On Mount Cyllene in the Peloponnese, as Tiresias came upon a pair of copulating snakes, he hit the pair a smart blow with his stick. Hera was not pleased, and she punished Tiresias by transforming him into a woman. As a woman, Tiresias became a priestess of Hera, married and had children, including Manto, who also possessed the gift of prophecy. According to some versions of the tale, Lady Tiresias was a prostitute of great renown. After seven years as a woman, Tiresias again found mating snakes; depending on the myth, either she made sure to leave the snakes alone this time, or, according to Hyginus, trampled on them. As a result, Tiresias was released from his sentence and permitted to regain his masculinity. This ancient story is recorded in lost lines of Hesiod.

So Tiresias, having been both of sexes, was summoned when Zeus and Hera were having an argument as to whether men or women enjoyed doing it more. Tiresias declared in no uncertain terms that it was the woman. As he soon found out, though, women do not want men to know this: Hera struck him blind. Zeus, however, to make up for his lost sight, gave him the gift of prophecy. This fact will be important when we reach the end of Oedipus' story.

The king and queen went, then, to see a prophet about the new heir. This prophet told them that Oedipus would eventually murder his father and marry his mother. Evidently, the king, Laius, hadn't paid attention when his tutor told him about Chronos and Zeus, and decided that the best course of action was to simply get rid of Oedipus. Prophecies, though, are self-fulfilling: it is exactly this abandonment that will eventually lead to Oedipus murdering his father and marrying his mother. So obviously the infant survived the attempted murder, and eventually came to be adopted by the royals of a different city.
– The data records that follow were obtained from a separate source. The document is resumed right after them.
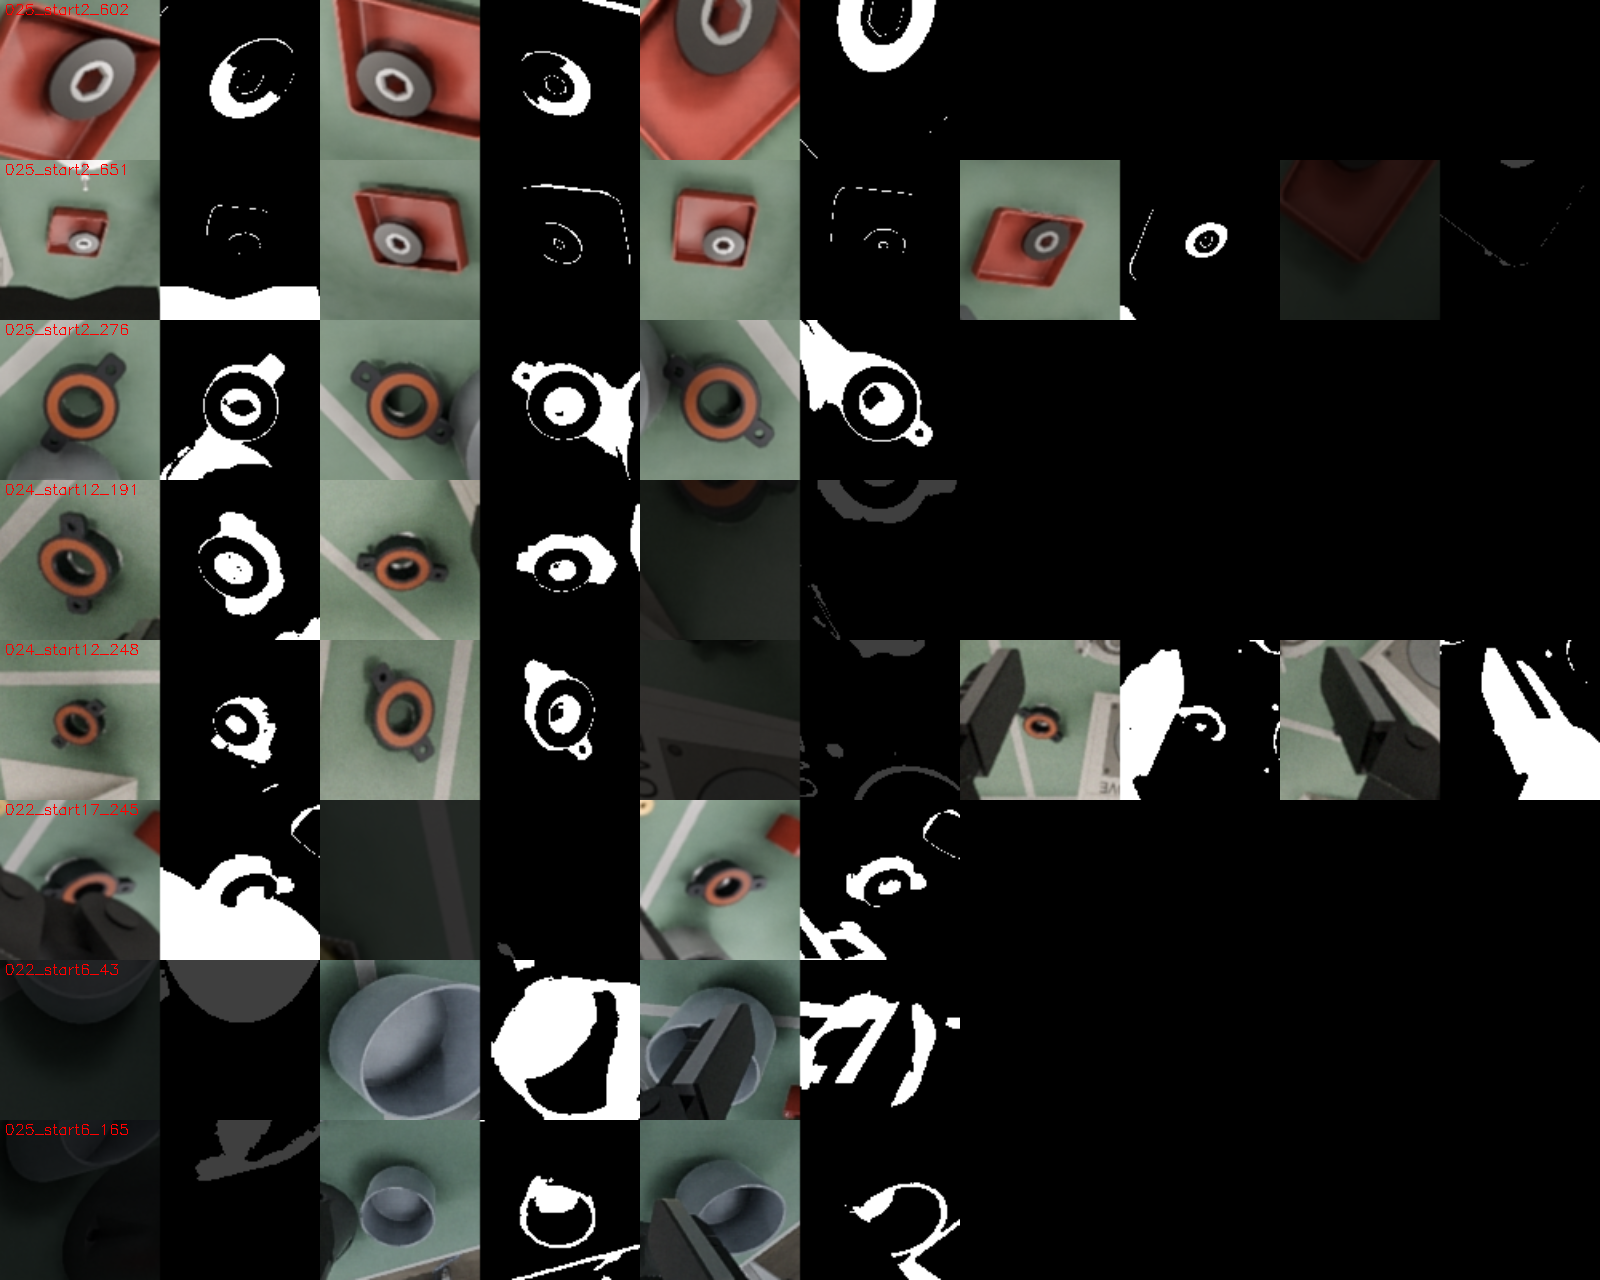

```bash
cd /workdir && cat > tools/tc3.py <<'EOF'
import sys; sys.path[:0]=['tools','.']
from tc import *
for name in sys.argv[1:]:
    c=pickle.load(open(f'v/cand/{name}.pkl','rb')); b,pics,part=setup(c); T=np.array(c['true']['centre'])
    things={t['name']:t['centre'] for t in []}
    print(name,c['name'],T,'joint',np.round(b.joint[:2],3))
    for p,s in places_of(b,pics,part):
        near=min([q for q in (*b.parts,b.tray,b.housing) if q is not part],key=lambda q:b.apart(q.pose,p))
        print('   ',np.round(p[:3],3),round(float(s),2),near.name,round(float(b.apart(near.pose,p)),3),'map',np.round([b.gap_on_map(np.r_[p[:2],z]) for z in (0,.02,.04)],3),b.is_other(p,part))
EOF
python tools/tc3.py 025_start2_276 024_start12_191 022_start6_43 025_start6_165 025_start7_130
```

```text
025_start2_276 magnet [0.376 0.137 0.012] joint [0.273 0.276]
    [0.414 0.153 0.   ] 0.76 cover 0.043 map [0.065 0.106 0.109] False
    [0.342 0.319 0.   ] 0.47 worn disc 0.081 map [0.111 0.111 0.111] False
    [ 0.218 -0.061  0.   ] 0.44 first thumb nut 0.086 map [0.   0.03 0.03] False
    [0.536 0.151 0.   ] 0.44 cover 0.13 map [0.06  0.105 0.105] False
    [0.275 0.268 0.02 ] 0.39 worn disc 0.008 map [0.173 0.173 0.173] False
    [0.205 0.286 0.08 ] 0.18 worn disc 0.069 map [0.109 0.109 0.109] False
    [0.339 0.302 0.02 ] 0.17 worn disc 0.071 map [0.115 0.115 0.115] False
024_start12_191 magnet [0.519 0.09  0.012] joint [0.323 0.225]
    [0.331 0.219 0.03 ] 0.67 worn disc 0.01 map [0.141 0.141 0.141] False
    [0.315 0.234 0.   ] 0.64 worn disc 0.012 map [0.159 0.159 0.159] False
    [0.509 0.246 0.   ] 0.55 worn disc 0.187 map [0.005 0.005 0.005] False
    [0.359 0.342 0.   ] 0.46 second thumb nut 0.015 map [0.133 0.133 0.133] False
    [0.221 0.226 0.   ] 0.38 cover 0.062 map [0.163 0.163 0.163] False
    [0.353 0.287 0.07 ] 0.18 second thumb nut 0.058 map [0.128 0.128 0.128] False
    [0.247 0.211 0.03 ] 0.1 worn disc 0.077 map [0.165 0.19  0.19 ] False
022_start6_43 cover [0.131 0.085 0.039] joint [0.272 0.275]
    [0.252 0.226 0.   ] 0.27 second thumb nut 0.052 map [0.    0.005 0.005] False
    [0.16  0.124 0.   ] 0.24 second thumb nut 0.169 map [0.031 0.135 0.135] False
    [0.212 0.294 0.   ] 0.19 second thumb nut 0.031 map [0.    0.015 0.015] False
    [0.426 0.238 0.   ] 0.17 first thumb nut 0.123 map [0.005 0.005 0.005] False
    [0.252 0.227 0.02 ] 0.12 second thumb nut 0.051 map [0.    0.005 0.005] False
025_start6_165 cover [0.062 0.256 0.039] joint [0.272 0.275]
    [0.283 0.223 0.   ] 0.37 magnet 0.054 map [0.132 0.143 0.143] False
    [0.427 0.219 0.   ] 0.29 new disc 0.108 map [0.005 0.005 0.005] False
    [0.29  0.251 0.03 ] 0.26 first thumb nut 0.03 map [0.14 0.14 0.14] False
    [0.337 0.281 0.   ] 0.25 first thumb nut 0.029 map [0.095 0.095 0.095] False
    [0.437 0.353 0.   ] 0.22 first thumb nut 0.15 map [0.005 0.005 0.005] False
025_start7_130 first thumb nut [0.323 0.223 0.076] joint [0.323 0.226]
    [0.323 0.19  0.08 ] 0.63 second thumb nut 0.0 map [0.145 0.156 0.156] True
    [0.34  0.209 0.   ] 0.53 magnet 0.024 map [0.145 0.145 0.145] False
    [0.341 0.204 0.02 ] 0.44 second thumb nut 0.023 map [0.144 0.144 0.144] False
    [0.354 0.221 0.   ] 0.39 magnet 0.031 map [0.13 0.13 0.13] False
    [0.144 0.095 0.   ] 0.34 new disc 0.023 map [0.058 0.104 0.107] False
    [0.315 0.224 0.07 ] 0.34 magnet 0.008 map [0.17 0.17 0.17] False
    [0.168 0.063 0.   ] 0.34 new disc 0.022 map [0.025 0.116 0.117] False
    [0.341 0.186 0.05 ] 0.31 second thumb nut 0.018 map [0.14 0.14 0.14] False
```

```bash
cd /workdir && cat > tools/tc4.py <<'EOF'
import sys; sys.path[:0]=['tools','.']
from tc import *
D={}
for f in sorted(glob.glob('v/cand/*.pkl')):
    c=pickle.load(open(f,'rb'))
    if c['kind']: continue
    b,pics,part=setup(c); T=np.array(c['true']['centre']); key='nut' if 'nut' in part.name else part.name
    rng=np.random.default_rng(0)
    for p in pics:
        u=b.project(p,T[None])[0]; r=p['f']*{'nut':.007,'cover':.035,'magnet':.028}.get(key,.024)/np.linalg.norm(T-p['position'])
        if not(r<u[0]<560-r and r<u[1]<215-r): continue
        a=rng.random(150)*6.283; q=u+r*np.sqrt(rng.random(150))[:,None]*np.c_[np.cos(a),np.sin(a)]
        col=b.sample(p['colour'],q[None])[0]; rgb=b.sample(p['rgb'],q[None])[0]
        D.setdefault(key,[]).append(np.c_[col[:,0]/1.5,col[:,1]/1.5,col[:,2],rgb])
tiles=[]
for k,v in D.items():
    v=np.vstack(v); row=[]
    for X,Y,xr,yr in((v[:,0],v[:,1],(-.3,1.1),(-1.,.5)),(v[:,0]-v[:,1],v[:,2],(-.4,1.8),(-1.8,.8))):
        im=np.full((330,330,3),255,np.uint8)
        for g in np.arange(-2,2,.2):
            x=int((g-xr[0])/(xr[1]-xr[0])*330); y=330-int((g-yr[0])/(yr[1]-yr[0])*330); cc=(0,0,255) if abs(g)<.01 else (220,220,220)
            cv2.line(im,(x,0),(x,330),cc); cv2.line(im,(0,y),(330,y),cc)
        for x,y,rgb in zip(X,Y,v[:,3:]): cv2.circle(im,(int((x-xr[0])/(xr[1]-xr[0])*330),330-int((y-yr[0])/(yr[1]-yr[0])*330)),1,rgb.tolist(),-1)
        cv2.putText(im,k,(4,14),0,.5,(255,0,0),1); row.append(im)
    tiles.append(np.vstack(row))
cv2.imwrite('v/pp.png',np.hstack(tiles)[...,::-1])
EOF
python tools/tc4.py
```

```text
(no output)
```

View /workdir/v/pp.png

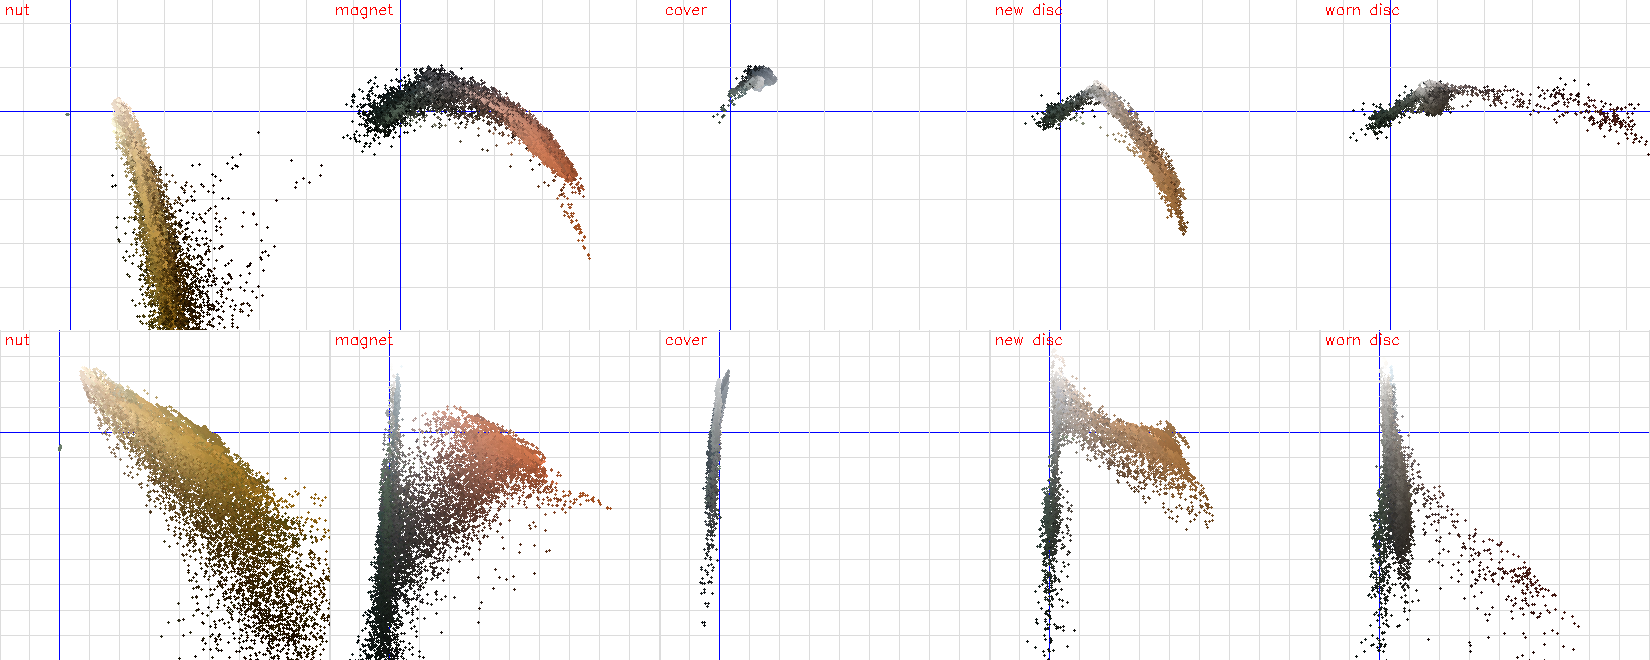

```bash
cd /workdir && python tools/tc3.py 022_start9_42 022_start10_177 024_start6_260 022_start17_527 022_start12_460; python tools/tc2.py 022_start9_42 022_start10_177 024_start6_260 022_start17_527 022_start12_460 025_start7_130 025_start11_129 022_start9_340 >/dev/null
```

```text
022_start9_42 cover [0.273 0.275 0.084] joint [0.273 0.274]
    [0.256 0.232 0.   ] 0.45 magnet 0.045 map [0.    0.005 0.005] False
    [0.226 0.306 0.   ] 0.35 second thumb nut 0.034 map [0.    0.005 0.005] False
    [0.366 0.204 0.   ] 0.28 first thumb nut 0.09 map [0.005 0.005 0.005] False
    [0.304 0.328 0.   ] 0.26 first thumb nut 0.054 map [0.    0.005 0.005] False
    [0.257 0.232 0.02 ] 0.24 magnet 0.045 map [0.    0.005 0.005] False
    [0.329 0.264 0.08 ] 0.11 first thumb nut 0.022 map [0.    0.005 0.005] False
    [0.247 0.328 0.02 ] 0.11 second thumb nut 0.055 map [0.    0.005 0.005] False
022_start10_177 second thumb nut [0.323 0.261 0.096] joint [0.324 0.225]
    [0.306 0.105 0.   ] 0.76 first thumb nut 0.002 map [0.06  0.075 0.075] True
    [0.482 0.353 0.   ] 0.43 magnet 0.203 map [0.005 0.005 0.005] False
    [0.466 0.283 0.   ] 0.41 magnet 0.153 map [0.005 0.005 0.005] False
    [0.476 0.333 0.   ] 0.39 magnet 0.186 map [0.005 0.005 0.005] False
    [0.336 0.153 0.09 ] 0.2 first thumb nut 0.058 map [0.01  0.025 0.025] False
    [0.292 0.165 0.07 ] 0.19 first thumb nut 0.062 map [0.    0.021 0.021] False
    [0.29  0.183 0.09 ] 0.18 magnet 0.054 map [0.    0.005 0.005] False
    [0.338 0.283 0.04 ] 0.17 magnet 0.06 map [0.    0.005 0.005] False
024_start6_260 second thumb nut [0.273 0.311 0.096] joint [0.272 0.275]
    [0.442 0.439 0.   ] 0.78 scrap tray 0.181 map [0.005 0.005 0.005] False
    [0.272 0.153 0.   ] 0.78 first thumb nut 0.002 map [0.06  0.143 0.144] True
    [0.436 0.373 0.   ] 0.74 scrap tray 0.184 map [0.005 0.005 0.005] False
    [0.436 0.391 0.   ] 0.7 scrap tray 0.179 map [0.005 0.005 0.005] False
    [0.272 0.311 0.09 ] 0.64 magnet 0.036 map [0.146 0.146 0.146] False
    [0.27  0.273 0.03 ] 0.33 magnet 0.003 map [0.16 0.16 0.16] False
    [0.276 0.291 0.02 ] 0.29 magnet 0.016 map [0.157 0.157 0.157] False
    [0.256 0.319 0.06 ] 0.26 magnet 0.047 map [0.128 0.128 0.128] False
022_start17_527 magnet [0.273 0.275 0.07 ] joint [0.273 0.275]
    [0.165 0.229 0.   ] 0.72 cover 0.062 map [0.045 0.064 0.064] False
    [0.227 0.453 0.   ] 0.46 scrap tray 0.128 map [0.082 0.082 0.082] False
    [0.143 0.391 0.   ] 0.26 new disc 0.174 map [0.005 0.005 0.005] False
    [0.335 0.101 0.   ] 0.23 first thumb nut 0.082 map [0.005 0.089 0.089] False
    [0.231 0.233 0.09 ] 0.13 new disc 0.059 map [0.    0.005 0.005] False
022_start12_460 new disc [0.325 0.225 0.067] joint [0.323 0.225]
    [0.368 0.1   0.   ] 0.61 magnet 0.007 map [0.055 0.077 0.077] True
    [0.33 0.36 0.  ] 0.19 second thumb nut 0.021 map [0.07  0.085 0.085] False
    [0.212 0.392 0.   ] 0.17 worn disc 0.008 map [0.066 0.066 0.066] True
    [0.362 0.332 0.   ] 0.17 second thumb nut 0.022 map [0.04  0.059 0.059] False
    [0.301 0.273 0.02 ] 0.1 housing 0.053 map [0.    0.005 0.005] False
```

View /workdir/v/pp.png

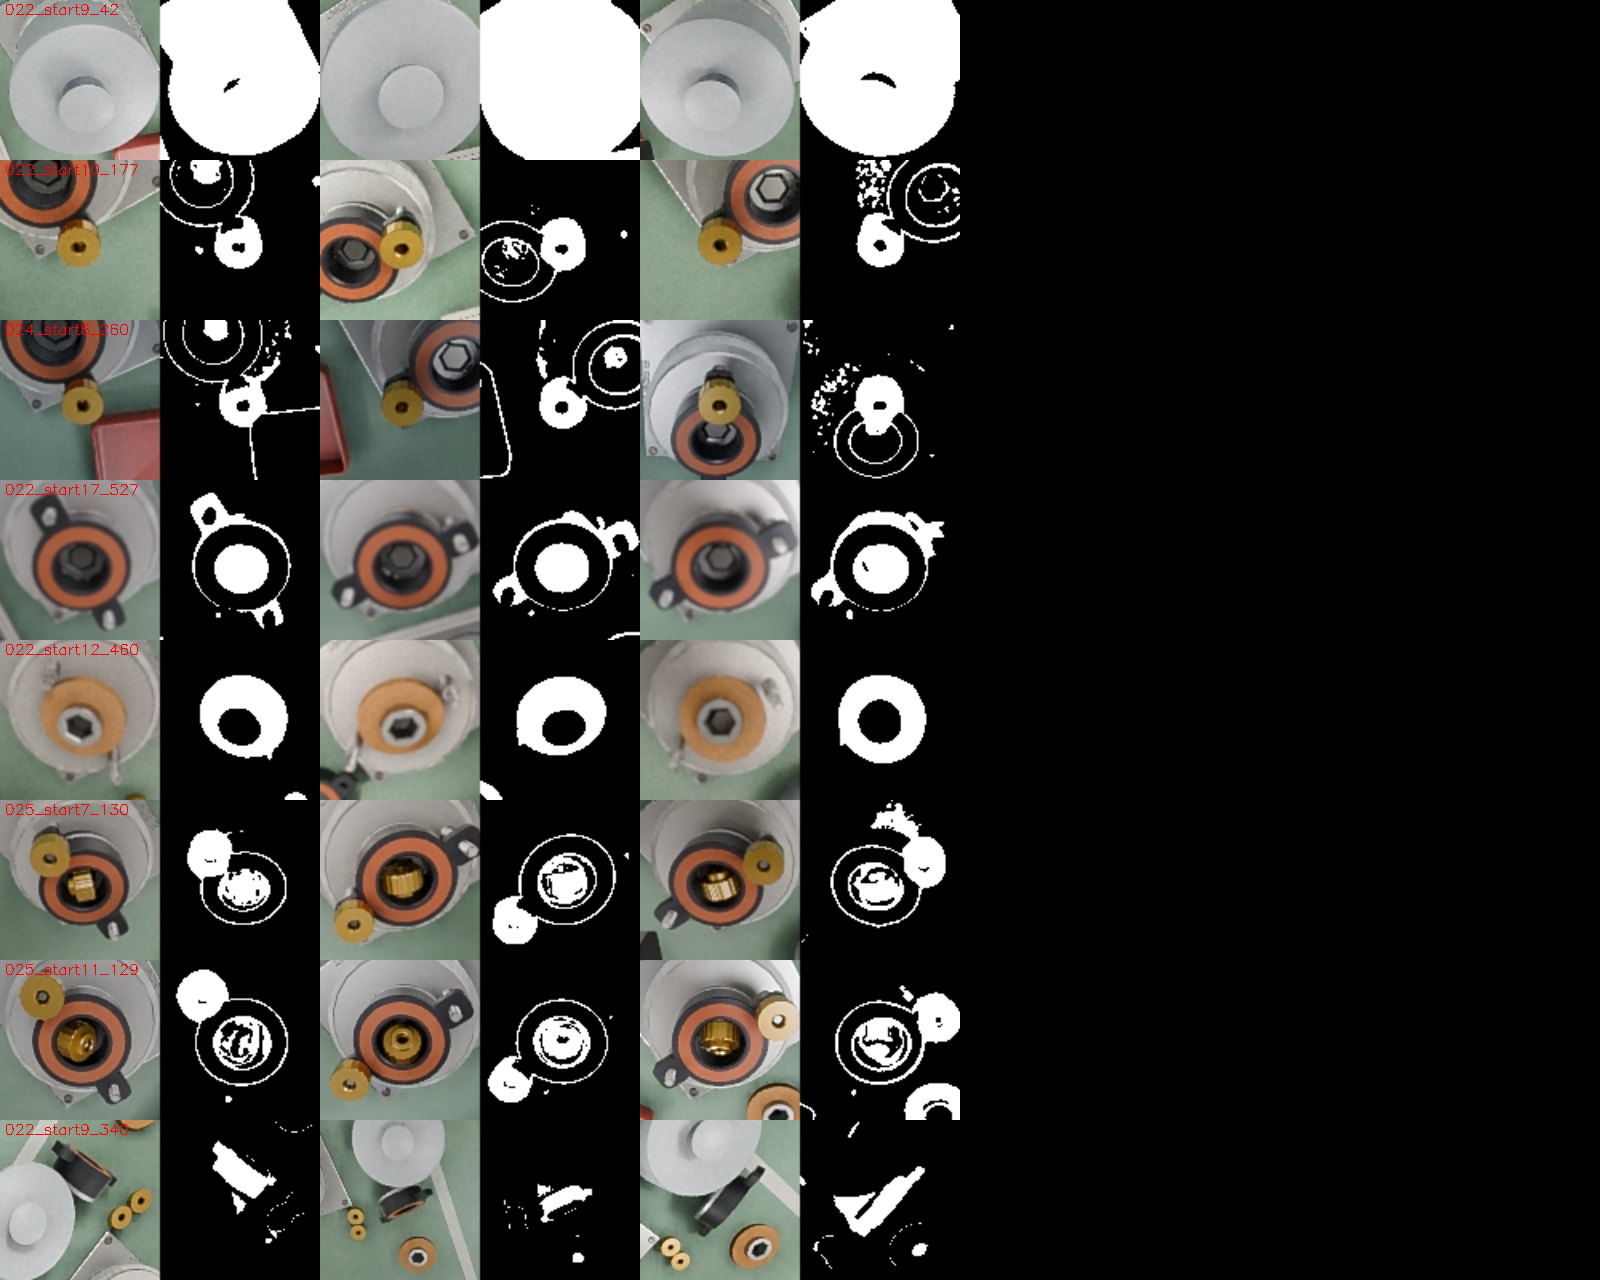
Saturno devorando a su hijo,  Francisco de Goya

This point is particularly important: I mentioned the Chronos and Zeus story because it is exactly because it was prophecied that a son of Chronos would replace him as ruler that Chronos tried to eat his children. Needless to say, that's exactly what caused Zeus' (Gaia's, really) ire. The same is true for Narcissus - check here for an in-depth look at the Narcissus myth. To me, this alludes to the idea that we are the creators of our own realities. If we interpret a myth as we interpret a dream, then all the characters in the myth are the different facets of a single psyche. It can be reasoned, then, that Tiresias is an aspect of Oedipus, meaning that it was Oedipus himself who determined his fate. The circumstances around which his early development took place are the determiners of his destiny.

Oedipus, naturally, is not an actual person, but a stand-in for man. That this story continues to be relevant thousands of years after it was first told evinces its universal character. It doesn't matter if you were born in Qing-dynasty China or in 1960s San Francisco, we humans all go through the same psychological development, but it is the very deviation from the standard development that makes us all individuals. Our parents, our communities and our cultures screw us, yes, but it was our choice to be born into those given circumstances, so the important question to ask is: why? It's a cliché that talented artists generally had rough childhoods, but it's true nonetheless. Without those misfortunes, they would have been mere cogs in the machine.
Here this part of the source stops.